Session 7 – Cell & Gene Therapies Date: 26 July (Friday) 9:00 – 12:00 Venue: 3F, Bldg. A, CTBC Financial Park, Ballroom A
President & CEO
Dr. Kazempour, President & CEO of Amarex Taiwan and its US affiliate, co-founded Amarex Clinical Research in 1998, a full-service contract research organization providing services to the pharmaceutical, biotech, and device communities. Dr. Kazempour serves on the George Washington University Regulatory Affairs Advisory Board, teaching at George Washington University Medical Center and Montgomery College.
Dr. Kazempour has conducted research activities with the National Institutes of Health, pharmaceutical industry and various universities. While at US FDA as a statistical reviewer, he received several awards for innovative problem solving and teamwork along with contributions to the drug approval process. During his tenure at the FDA, Dr. Kazempour also worked as a Senior Staff Fellow and as a Mathematical Statistician responsible for supervising and conducting independent statistical analyses of clinical trials and reviewing statistical sections of submitted protocols and statistical analyses.
His experience in the industry and FDA has allowed him to understand biometrics, quality assurance and quality control from both a sponsor's perspective, as the provider of the data and from a regulatory perspective, as the reviewer of the data. Dr. Kazempour has worked in many therapeutic areas including cell/gene therapy, vaccines, anti-virals, CNS, and oncology as well as medical devices and digital health, as his expertise and knowledge has been a key contributor in the approval of these drugs and devices.
Dr. Kazempour has spent the past 15 years focusing on international drug and device clinical development and has significant experience working with Asian clients. He has successfully assisted Asian clients with different FDA submissions, including IND, IDE, 505(b)2, 510k, PMA, and NDA for botanical, chemical, biological, and device clinical products. Session Speech Title & Synopsis: Challenges and Opportunities in Clinical Design and Statistical Power of Cellular Therapy Products
The design of clinical trials for cellular therapy products often differs from other types of pharmaceutical products. FDA’s major concerns for early clinical phase trial is safety, to identify a safe does, such as maximum tolerated dose. Cellular therapy products may have little or no toxicity; therefore, using biomarkers, such as engraftment and transgene expression is an alternative for primary endpoints.
In this talk we focus on the challenges at the design and analysis stages of clinical development for cellular therapy products. Obviously, there are multiple opportunities that we recommend you to take advantages of at different stages of your clinical development, such as Expedited Programs Designations for Serious Conditions including Fast Track, Breakthrough Therapy, Accelerated Approval, and Priority Review Designations. In addition to these in 2019 a new designation was introduced specifically for cellular therapy, so called “Regenerative Medicine Advanced Therapy (RMAT) Designation.” This designation allows you to work closely with the FDA on the program’s development and give you ample opportunity to have early interaction with the Division/FDA reviewers to discuss any potential surrogate endpoints or other intermediate endpoints (i.e. Biomarkers) for your primary endpoint.

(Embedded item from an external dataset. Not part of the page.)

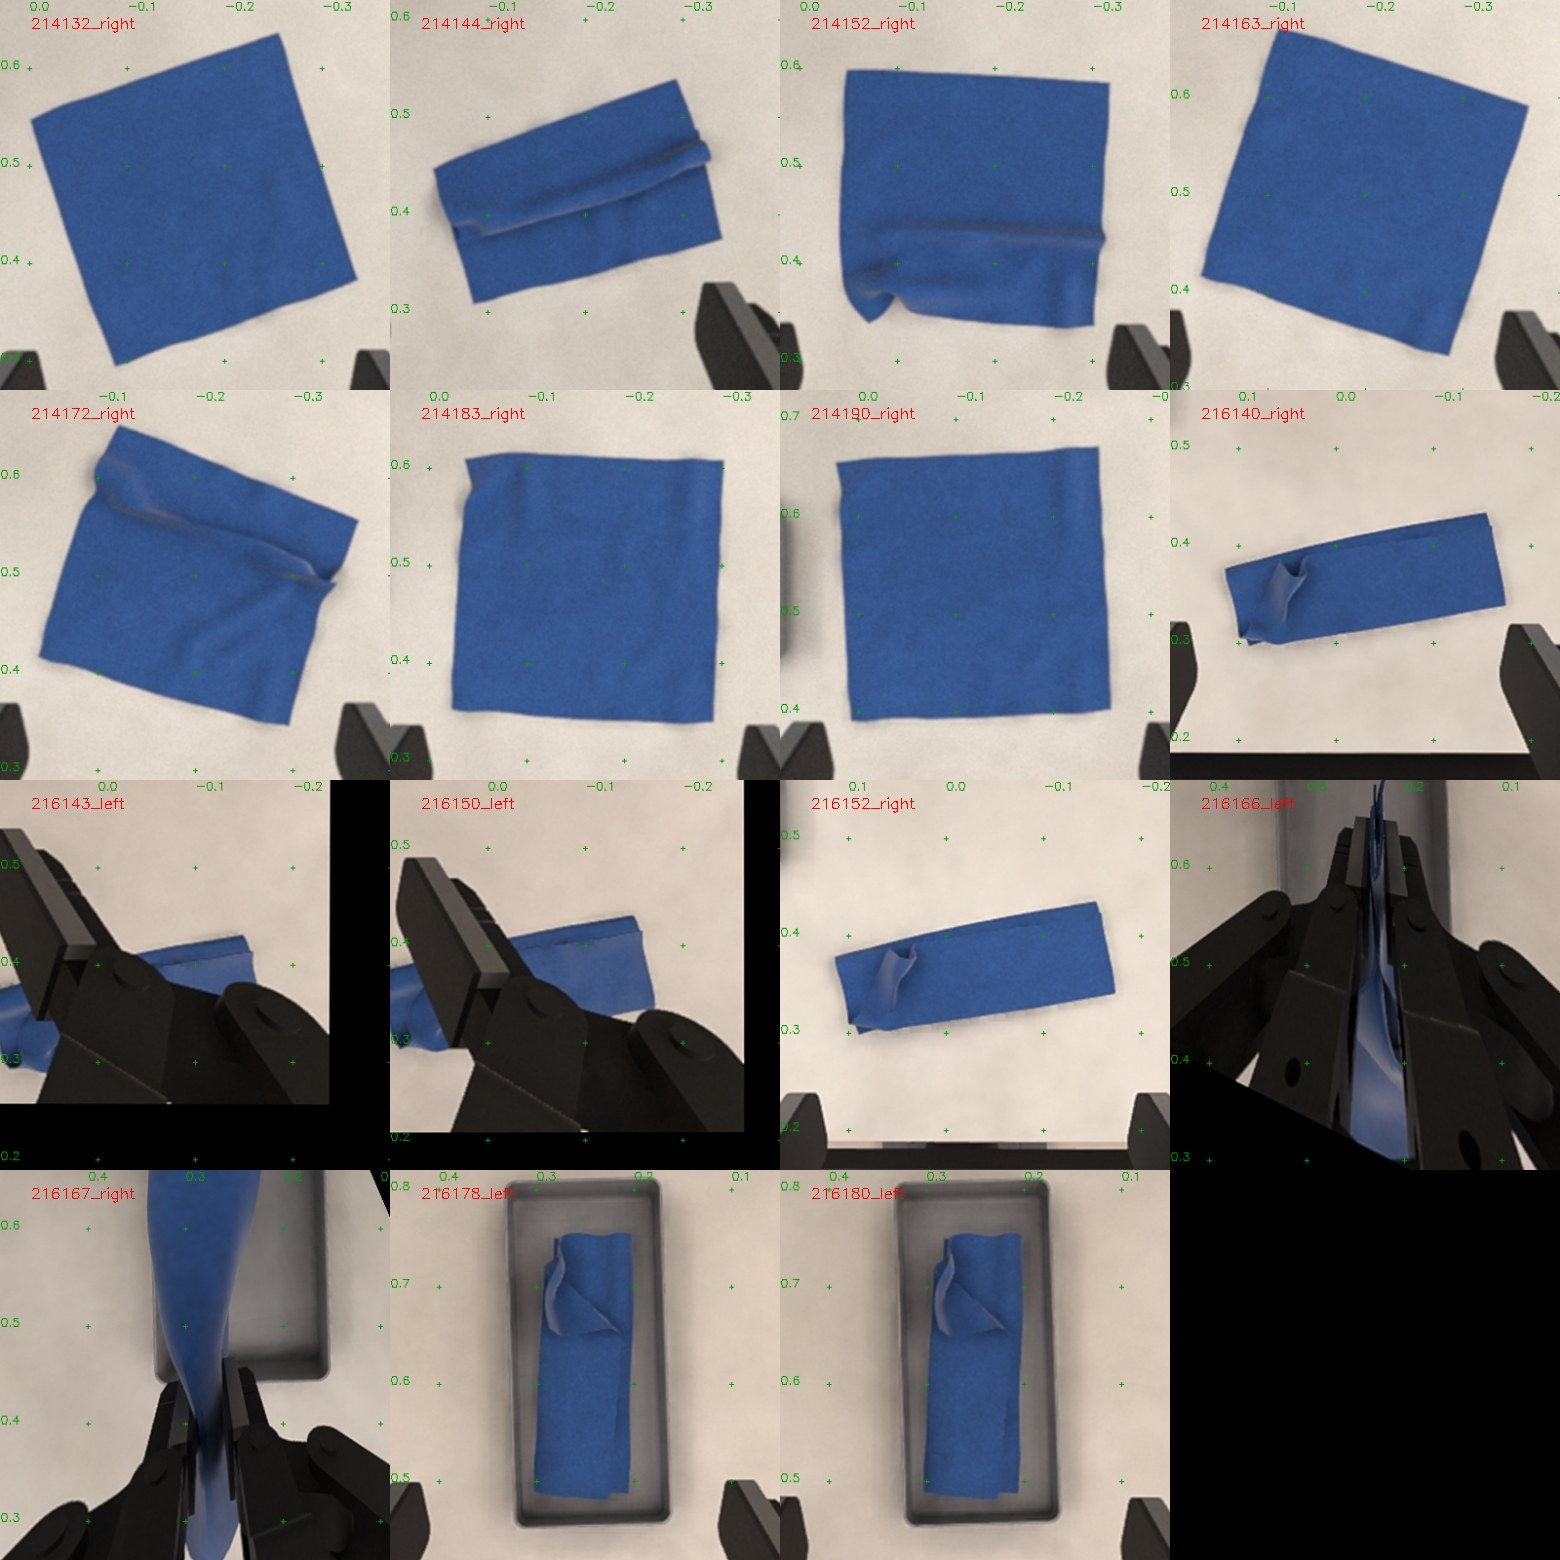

One of the main challenges at the design and analysis stages is the sample size and power calculation to establish the efficacy. This is because the early studies are conducted in patients rather than healthy volunteers and the noise is typically larger than the other typical New Chemical Entities. Therefore, the original power calculation may not give an accurate assessment of the subject number required to achieve the statistical significance at the end of the trial. To overcome this issue, some sponsors may increase the statistical power from 80% requirement to as high as 90% which really increase the time and cost of completing the trial. We recommend to use Adaptive Trial Design, and to incorporate selected covariates in the primary analysis model. The main purpose of the Adaptive Trial and at least one Interim Analysis is to re-assess the sample size in the middle of the trial to obtain a much better estimate of the sample size based on Conditional Power. Particularly, make sure to select an Adaptive trial design in such a way that there is no statistical penalty. Only by identifying the challenges of these innovative and complicated clinical trial designs, we can offer strategies from different perspectives to overcome these challenges.